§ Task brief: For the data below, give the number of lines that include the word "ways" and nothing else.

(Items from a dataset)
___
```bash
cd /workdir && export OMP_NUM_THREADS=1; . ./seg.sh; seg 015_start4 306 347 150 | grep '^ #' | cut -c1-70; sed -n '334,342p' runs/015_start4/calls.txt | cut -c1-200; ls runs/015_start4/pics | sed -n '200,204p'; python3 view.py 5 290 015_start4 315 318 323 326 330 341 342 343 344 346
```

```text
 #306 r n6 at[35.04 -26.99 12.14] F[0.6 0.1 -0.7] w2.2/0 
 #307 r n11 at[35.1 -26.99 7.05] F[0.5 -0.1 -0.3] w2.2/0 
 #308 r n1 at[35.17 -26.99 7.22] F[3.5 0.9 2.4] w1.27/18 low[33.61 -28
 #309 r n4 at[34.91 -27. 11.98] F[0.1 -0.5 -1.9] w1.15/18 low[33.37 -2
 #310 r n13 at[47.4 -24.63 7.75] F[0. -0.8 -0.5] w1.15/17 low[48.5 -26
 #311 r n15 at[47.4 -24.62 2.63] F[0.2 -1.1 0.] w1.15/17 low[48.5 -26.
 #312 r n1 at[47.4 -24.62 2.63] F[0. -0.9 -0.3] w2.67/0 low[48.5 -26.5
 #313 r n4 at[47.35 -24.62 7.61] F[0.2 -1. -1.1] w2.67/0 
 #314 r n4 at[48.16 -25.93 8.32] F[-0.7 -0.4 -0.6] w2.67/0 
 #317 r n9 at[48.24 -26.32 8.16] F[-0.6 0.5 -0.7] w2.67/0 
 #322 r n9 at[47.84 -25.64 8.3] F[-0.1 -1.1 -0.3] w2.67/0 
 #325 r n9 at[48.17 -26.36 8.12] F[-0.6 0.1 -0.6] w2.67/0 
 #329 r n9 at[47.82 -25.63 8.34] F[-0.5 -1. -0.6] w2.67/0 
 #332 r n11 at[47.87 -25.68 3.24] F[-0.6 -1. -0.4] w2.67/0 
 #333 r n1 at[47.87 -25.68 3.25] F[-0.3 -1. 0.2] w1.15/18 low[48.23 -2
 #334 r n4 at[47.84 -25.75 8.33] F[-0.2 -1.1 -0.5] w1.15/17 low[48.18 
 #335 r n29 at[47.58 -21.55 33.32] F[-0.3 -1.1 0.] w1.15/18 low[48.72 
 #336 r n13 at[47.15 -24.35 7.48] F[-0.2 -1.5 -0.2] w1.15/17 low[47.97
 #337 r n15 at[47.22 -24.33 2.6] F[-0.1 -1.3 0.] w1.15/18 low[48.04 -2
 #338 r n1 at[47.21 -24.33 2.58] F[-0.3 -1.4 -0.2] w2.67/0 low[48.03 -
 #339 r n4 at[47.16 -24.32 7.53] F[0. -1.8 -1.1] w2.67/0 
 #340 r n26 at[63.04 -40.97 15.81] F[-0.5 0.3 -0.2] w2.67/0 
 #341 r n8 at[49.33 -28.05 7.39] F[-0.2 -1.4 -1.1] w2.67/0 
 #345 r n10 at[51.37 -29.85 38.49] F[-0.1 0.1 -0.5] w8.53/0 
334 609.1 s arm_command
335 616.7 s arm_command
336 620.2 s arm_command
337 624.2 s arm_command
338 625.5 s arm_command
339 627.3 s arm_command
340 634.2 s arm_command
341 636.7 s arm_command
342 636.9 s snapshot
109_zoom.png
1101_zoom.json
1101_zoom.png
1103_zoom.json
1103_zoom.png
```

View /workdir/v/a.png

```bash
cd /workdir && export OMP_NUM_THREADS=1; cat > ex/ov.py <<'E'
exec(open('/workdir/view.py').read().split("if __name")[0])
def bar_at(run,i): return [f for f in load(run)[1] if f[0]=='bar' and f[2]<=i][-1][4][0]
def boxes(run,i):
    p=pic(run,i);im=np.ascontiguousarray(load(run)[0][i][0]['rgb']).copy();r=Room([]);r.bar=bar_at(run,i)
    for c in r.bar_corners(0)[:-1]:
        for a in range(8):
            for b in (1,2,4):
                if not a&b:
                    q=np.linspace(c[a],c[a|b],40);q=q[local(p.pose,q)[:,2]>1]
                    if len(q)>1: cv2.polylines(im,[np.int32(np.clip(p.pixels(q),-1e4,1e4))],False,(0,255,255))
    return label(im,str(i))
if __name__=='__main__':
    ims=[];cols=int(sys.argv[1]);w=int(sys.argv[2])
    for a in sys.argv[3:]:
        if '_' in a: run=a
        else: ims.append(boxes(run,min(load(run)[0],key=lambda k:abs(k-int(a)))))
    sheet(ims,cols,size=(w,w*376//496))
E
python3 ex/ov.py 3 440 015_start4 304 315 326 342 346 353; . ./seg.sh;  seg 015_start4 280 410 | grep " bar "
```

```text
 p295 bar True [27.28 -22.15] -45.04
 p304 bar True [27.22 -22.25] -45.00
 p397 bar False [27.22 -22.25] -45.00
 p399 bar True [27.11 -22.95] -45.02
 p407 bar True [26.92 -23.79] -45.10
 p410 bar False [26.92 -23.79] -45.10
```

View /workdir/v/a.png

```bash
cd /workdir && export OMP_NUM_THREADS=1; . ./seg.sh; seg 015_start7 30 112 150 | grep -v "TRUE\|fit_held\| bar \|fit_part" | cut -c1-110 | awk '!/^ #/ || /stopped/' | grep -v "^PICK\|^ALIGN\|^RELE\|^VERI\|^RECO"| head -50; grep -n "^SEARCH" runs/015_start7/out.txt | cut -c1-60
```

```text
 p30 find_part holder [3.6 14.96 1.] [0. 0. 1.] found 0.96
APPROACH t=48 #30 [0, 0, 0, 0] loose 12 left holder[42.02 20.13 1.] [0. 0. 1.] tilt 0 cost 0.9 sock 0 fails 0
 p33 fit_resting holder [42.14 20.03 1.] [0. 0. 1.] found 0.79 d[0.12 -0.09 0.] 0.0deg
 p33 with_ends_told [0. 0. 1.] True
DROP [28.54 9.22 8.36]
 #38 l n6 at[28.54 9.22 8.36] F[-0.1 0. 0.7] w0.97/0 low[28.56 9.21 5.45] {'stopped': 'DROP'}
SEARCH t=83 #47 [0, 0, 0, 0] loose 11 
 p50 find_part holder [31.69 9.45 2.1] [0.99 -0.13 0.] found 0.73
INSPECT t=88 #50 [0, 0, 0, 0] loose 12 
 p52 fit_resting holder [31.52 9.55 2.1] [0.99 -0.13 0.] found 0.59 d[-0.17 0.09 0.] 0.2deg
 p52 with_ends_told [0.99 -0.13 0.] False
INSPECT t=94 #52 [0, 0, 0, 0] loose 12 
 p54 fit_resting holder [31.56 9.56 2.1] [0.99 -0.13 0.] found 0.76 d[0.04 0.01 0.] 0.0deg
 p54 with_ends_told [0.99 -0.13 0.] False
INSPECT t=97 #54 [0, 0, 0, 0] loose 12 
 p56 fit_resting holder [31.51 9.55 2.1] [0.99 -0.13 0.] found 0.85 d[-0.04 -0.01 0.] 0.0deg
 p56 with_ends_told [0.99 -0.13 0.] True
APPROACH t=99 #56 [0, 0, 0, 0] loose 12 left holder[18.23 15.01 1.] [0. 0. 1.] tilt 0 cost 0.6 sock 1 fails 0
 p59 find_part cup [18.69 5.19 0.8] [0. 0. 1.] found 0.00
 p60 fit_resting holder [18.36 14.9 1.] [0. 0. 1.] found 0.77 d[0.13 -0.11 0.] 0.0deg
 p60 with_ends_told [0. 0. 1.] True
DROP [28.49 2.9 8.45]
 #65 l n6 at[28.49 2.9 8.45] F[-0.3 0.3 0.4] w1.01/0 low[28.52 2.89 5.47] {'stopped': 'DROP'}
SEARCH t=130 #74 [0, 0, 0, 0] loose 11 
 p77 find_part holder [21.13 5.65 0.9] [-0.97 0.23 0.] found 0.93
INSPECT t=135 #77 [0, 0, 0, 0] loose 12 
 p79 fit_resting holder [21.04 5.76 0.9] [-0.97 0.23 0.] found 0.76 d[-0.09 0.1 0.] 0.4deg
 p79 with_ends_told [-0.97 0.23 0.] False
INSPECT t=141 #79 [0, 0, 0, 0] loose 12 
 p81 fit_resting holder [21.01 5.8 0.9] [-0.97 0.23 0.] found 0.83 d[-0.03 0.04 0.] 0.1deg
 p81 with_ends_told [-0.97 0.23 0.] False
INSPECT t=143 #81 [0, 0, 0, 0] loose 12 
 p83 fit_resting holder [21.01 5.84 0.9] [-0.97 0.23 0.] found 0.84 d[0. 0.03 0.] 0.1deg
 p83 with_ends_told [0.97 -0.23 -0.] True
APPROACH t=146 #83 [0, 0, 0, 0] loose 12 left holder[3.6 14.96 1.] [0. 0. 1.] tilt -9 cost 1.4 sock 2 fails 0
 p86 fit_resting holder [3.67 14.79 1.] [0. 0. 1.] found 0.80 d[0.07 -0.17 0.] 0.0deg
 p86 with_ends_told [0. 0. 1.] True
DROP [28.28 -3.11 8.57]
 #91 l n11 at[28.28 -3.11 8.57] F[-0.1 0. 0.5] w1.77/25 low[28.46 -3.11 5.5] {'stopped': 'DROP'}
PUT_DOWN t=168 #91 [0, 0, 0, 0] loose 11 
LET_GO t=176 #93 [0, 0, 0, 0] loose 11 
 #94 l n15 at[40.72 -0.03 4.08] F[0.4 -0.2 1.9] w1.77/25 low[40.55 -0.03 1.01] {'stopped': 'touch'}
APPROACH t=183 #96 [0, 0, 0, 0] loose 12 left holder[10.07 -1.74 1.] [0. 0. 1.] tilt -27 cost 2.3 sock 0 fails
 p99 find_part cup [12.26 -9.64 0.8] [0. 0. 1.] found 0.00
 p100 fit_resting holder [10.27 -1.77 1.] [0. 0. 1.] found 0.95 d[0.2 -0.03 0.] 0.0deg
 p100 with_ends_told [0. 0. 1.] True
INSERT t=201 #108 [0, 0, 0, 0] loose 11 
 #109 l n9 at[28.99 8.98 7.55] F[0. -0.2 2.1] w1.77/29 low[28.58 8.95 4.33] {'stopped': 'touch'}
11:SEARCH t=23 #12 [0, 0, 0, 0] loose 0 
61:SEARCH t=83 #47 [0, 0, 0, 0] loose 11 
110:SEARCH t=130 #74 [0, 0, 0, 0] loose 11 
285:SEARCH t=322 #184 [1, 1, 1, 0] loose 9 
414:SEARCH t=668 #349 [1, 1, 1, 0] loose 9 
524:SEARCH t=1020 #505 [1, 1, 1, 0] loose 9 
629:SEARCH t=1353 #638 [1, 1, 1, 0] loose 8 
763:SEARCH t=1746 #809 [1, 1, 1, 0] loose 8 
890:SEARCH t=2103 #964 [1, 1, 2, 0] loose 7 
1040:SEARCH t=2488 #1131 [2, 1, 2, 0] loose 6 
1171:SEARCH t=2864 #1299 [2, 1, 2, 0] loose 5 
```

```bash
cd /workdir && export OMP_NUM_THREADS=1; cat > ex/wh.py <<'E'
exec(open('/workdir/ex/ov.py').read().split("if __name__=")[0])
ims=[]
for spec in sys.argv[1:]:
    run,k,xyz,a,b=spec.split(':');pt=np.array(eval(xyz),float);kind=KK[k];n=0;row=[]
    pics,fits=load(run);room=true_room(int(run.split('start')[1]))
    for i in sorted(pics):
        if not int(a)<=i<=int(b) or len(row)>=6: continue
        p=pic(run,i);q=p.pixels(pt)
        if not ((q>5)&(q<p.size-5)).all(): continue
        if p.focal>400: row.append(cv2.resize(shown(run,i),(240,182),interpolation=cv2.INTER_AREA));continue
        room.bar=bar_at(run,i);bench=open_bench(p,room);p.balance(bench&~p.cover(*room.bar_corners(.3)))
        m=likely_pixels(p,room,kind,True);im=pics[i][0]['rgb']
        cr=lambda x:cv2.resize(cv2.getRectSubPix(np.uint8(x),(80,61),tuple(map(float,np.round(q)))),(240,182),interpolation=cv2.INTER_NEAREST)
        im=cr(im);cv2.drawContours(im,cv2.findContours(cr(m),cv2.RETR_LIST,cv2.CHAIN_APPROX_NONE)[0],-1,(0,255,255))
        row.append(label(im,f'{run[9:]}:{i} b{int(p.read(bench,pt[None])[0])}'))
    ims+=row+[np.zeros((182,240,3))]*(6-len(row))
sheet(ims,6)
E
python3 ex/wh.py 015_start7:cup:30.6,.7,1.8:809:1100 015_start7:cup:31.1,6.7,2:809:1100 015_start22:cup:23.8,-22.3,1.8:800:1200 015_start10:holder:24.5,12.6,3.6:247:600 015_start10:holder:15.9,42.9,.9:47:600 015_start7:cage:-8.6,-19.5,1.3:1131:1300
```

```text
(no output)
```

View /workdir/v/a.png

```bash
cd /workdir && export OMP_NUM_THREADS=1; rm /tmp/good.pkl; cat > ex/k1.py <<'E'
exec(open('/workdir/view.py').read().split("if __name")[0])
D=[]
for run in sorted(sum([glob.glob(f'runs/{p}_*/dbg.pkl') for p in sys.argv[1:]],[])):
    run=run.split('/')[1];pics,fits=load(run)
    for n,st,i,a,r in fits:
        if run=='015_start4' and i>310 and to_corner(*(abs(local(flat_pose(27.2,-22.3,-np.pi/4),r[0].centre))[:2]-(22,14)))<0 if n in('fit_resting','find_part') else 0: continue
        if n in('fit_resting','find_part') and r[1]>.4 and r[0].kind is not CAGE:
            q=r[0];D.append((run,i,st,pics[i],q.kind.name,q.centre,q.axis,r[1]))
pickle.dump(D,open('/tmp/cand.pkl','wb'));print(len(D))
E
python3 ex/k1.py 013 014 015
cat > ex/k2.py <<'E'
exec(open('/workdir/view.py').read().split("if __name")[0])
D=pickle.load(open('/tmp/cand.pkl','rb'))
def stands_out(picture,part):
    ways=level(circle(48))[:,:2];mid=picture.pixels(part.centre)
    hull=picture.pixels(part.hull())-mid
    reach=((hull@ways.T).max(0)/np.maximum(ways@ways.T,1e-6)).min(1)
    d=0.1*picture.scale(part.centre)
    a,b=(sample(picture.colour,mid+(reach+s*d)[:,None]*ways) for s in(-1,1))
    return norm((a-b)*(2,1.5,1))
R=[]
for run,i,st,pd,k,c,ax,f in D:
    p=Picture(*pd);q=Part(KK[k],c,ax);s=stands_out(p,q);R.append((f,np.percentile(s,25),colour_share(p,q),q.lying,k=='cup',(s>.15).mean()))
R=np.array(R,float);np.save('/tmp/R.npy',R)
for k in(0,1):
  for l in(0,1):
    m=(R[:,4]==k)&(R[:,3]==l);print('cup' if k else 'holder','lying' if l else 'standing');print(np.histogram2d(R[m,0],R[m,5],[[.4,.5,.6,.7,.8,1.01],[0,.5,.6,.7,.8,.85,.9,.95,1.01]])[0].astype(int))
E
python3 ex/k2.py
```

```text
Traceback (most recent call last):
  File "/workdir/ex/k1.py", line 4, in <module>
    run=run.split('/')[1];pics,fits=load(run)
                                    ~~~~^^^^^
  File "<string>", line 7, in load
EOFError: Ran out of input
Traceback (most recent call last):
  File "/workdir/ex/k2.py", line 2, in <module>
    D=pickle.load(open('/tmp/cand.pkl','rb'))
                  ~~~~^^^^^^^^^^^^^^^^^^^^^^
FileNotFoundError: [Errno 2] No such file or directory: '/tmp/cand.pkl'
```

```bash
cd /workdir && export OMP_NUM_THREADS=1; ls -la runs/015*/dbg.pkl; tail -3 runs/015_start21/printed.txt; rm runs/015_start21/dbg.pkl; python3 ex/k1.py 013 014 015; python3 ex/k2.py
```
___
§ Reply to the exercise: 3